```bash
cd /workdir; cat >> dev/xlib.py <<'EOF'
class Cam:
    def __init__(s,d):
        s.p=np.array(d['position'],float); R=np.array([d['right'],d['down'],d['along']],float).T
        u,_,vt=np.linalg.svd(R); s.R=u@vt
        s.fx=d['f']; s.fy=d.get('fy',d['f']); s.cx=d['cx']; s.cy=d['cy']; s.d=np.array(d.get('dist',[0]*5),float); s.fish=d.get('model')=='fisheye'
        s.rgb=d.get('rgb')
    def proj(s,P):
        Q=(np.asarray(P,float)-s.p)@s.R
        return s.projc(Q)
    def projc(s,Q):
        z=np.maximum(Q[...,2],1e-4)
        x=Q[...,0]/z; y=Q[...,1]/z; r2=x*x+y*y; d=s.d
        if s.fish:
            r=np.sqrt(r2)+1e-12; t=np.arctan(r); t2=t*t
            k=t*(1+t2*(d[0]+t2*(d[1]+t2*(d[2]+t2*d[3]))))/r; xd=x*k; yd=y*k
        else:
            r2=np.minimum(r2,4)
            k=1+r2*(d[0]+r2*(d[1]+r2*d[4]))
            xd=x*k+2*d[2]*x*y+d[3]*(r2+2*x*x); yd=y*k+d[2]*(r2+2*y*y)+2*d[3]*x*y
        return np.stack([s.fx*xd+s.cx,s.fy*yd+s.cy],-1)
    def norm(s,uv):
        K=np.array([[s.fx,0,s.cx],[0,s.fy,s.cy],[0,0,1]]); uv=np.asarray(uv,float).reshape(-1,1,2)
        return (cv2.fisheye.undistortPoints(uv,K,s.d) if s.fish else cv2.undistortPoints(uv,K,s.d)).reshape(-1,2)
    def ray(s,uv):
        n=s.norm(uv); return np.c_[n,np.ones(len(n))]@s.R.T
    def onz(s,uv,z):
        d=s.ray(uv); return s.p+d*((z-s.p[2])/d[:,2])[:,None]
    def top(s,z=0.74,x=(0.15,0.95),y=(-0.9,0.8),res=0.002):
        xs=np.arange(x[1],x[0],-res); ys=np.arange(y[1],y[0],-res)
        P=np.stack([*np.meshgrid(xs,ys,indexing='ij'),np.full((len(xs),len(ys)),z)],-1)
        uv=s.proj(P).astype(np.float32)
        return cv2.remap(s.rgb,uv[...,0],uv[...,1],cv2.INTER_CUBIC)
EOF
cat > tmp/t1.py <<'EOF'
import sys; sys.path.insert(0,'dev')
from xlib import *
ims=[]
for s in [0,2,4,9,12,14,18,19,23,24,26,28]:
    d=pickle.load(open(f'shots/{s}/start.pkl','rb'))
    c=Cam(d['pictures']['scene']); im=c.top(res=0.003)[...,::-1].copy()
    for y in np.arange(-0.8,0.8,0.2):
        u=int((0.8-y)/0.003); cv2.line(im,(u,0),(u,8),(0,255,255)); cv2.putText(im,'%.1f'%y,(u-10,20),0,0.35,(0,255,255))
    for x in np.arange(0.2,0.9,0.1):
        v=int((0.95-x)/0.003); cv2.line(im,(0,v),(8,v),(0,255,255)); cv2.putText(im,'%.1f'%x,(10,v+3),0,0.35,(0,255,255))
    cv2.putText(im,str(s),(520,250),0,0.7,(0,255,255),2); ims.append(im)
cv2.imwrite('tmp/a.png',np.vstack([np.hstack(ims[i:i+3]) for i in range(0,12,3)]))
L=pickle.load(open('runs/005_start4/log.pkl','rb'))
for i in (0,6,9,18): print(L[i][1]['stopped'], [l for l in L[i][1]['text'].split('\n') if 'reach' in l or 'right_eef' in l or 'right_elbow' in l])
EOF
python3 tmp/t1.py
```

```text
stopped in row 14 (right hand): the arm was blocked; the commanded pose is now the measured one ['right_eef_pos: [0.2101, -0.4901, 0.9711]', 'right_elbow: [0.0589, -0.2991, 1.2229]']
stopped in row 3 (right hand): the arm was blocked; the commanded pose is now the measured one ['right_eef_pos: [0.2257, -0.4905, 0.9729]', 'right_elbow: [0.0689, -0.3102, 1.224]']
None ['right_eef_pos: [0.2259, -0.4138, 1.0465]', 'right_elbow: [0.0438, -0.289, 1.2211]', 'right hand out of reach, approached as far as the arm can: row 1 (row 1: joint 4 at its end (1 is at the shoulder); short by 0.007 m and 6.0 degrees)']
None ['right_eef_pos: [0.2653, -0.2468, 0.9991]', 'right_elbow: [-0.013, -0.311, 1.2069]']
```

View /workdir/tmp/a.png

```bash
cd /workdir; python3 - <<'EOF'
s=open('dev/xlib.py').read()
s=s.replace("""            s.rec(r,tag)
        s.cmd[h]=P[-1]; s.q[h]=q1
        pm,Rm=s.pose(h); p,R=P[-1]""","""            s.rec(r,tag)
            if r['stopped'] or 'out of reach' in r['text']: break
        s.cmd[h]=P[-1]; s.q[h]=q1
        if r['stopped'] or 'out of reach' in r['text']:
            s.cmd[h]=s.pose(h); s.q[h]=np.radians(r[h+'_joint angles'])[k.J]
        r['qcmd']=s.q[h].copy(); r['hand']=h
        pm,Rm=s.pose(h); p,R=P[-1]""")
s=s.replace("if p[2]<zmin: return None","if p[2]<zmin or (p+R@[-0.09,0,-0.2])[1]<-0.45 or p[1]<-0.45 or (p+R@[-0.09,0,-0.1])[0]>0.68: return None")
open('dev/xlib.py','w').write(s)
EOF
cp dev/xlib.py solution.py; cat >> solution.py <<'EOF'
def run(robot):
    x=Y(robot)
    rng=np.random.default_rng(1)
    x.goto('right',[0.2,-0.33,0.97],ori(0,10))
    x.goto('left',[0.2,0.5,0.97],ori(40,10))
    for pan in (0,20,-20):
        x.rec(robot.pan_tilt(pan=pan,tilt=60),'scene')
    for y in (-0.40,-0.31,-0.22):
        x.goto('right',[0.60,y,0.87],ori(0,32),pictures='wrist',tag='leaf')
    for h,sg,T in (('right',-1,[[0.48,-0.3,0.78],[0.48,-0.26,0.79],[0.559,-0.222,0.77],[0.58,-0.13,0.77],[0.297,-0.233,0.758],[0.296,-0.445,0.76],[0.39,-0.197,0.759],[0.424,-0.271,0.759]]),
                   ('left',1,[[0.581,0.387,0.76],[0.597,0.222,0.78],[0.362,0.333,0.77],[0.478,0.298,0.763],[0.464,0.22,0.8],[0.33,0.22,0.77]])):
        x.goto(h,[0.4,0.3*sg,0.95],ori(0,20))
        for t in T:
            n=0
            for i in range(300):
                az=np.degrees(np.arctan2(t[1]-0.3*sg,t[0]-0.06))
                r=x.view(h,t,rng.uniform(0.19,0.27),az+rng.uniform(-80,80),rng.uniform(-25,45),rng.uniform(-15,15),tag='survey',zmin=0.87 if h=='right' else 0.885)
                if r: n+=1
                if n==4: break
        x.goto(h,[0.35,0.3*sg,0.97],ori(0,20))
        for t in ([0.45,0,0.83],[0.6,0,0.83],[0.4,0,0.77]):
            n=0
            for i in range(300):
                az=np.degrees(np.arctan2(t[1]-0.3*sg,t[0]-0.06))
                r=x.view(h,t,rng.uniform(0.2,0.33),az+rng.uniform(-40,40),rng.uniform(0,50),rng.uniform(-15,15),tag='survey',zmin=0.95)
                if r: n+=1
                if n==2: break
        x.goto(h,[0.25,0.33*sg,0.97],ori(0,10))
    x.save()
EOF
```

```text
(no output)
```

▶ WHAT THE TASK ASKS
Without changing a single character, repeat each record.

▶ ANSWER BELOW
```bash
cd /workdir; cat >> dev/xlib.py <<'EOF'
class Cam:
    def __init__(s,d):
        s.p=np.array(d['position'],float); R=np.array([d['right'],d['down'],d['along']],float).T
        u,_,vt=np.linalg.svd(R); s.R=u@vt
        s.fx=d['f']; s.fy=d.get('fy',d['f']); s.cx=d['cx']; s.cy=d['cy']; s.d=np.array(d.get('dist',[0]*5),float); s.fish=d.get('model')=='fisheye'
        s.rgb=d.get('rgb')
    def proj(s,P):
        Q=(np.asarray(P,float)-s.p)@s.R
        return s.projc(Q)
    def projc(s,Q):
        z=np.maximum(Q[...,2],1e-4)
        x=Q[...,0]/z; y=Q[...,1]/z; r2=x*x+y*y; d=s.d
        if s.fish:
            r=np.sqrt(r2)+1e-12; t=np.arctan(r); t2=t*t
            k=t*(1+t2*(d[0]+t2*(d[1]+t2*(d[2]+t2*d[3]))))/r; xd=x*k; yd=y*k
        else:
            r2=np.minimum(r2,4)
            k=1+r2*(d[0]+r2*(d[1]+r2*d[4]))
            xd=x*k+2*d[2]*x*y+d[3]*(r2+2*x*x); yd=y*k+d[2]*(r2+2*y*y)+2*d[3]*x*y
        return np.stack([s.fx*xd+s.cx,s.fy*yd+s.cy],-1)
    def norm(s,uv):
        K=np.array([[s.fx,0,s.cx],[0,s.fy,s.cy],[0,0,1]]); uv=np.asarray(uv,float).reshape(-1,1,2)
        return (cv2.fisheye.undistortPoints(uv,K,s.d) if s.fish else cv2.undistortPoints(uv,K,s.d)).reshape(-1,2)
    def ray(s,uv):
        n=s.norm(uv); return np.c_[n,np.ones(len(n))]@s.R.T
    def onz(s,uv,z):
        d=s.ray(uv); return s.p+d*((z-s.p[2])/d[:,2])[:,None]
    def top(s,z=0.74,x=(0.15,0.95),y=(-0.9,0.8),res=0.002):
        xs=np.arange(x[1],x[0],-res); ys=np.arange(y[1],y[0],-res)
        P=np.stack([*np.meshgrid(xs,ys,indexing='ij'),np.full((len(xs),len(ys)),z)],-1)
        uv=s.proj(P).astype(np.float32)
        return cv2.remap(s.rgb,uv[...,0],uv[...,1],cv2.INTER_CUBIC)
EOF
cat > tmp/t1.py <<'EOF'
import sys; sys.path.insert(0,'dev')
from xlib import *
ims=[]
for s in [0,2,4,9,12,14,18,19,23,24,26,28]:
    d=pickle.load(open(f'shots/{s}/start.pkl','rb'))
    c=Cam(d['pictures']['scene']); im=c.top(res=0.003)[...,::-1].copy()
    for y in np.arange(-0.8,0.8,0.2):
        u=int((0.8-y)/0.003); cv2.line(im,(u,0),(u,8),(0,255,255)); cv2.putText(im,'%.1f'%y,(u-10,20),0,0.35,(0,255,255))
    for x in np.arange(0.2,0.9,0.1):
        v=int((0.95-x)/0.003); cv2.line(im,(0,v),(8,v),(0,255,255)); cv2.putText(im,'%.1f'%x,(10,v+3),0,0.35,(0,255,255))
    cv2.putText(im,str(s),(520,250),0,0.7,(0,255,255),2); ims.append(im)
cv2.imwrite('tmp/a.png',np.vstack([np.hstack(ims[i:i+3]) for i in range(0,12,3)]))
L=pickle.load(open('runs/005_start4/log.pkl','rb'))
for i in (0,6,9,18): print(L[i][1]['stopped'], [l for l in L[i][1]['text'].split('\n') if 'reach' in l or 'right_eef' in l or 'right_elbow' in l])
EOF
python3 tmp/t1.py
```

```text
stopped in row 14 (right hand): the arm was blocked; the commanded pose is now the measured one ['right_eef_pos: [0.2101, -0.4901, 0.9711]', 'right_elbow: [0.0589, -0.2991, 1.2229]']
stopped in row 3 (right hand): the arm was blocked; the commanded pose is now the measured one ['right_eef_pos: [0.2257, -0.4905, 0.9729]', 'right_elbow: [0.0689, -0.3102, 1.224]']
None ['right_eef_pos: [0.2259, -0.4138, 1.0465]', 'right_elbow: [0.0438, -0.289, 1.2211]', 'right hand out of reach, approached as far as the arm can: row 1 (row 1: joint 4 at its end (1 is at the shoulder); short by 0.007 m and 6.0 degrees)']
None ['right_eef_pos: [0.2653, -0.2468, 0.9991]', 'right_elbow: [-0.013, -0.311, 1.2069]']
```

View /workdir/tmp/a.png

```bash
cd /workdir; python3 - <<'EOF'
s=open('dev/xlib.py').read()
s=s.replace("""            s.rec(r,tag)
        s.cmd[h]=P[-1]; s.q[h]=q1
        pm,Rm=s.pose(h); p,R=P[-1]""","""            s.rec(r,tag)
            if r['stopped'] or 'out of reach' in r['text']: break
        s.cmd[h]=P[-1]; s.q[h]=q1
        if r['stopped'] or 'out of reach' in r['text']:
            s.cmd[h]=s.pose(h); s.q[h]=np.radians(r[h+'_joint angles'])[k.J]
        r['qcmd']=s.q[h].copy(); r['hand']=h
        pm,Rm=s.pose(h); p,R=P[-1]""")
s=s.replace("if p[2]<zmin: return None","if p[2]<zmin or (p+R@[-0.09,0,-0.2])[1]<-0.45 or p[1]<-0.45 or (p+R@[-0.09,0,-0.1])[0]>0.68: return None")
open('dev/xlib.py','w').write(s)
EOF
cp dev/xlib.py solution.py; cat >> solution.py <<'EOF'
def run(robot):
    x=Y(robot)
    rng=np.random.default_rng(1)
    x.goto('right',[0.2,-0.33,0.97],ori(0,10))
    x.goto('left',[0.2,0.5,0.97],ori(40,10))
    for pan in (0,20,-20):
        x.rec(robot.pan_tilt(pan=pan,tilt=60),'scene')
    for y in (-0.40,-0.31,-0.22):
        x.goto('right',[0.60,y,0.87],ori(0,32),pictures='wrist',tag='leaf')
    for h,sg,T in (('right',-1,[[0.48,-0.3,0.78],[0.48,-0.26,0.79],[0.559,-0.222,0.77],[0.58,-0.13,0.77],[0.297,-0.233,0.758],[0.296,-0.445,0.76],[0.39,-0.197,0.759],[0.424,-0.271,0.759]]),
                   ('left',1,[[0.581,0.387,0.76],[0.597,0.222,0.78],[0.362,0.333,0.77],[0.478,0.298,0.763],[0.464,0.22,0.8],[0.33,0.22,0.77]])):
        x.goto(h,[0.4,0.3*sg,0.95],ori(0,20))
        for t in T:
            n=0
            for i in range(300):
                az=np.degrees(np.arctan2(t[1]-0.3*sg,t[0]-0.06))
                r=x.view(h,t,rng.uniform(0.19,0.27),az+rng.uniform(-80,80),rng.uniform(-25,45),rng.uniform(-15,15),tag='survey',zmin=0.87 if h=='right' else 0.885)
                if r: n+=1
                if n==4: break
        x.goto(h,[0.35,0.3*sg,0.97],ori(0,20))
        for t in ([0.45,0,0.83],[0.6,0,0.83],[0.4,0,0.77]):
            n=0
            for i in range(300):
                az=np.degrees(np.arctan2(t[1]-0.3*sg,t[0]-0.06))
                r=x.view(h,t,rng.uniform(0.2,0.33),az+rng.uniform(-40,40),rng.uniform(0,50),rng.uniform(-15,15),tag='survey',zmin=0.95)
                if r: n+=1
                if n==2: break
        x.goto(h,[0.25,0.33*sg,0.97],ori(0,10))
    x.save()
EOF
```

```text
(no output)
```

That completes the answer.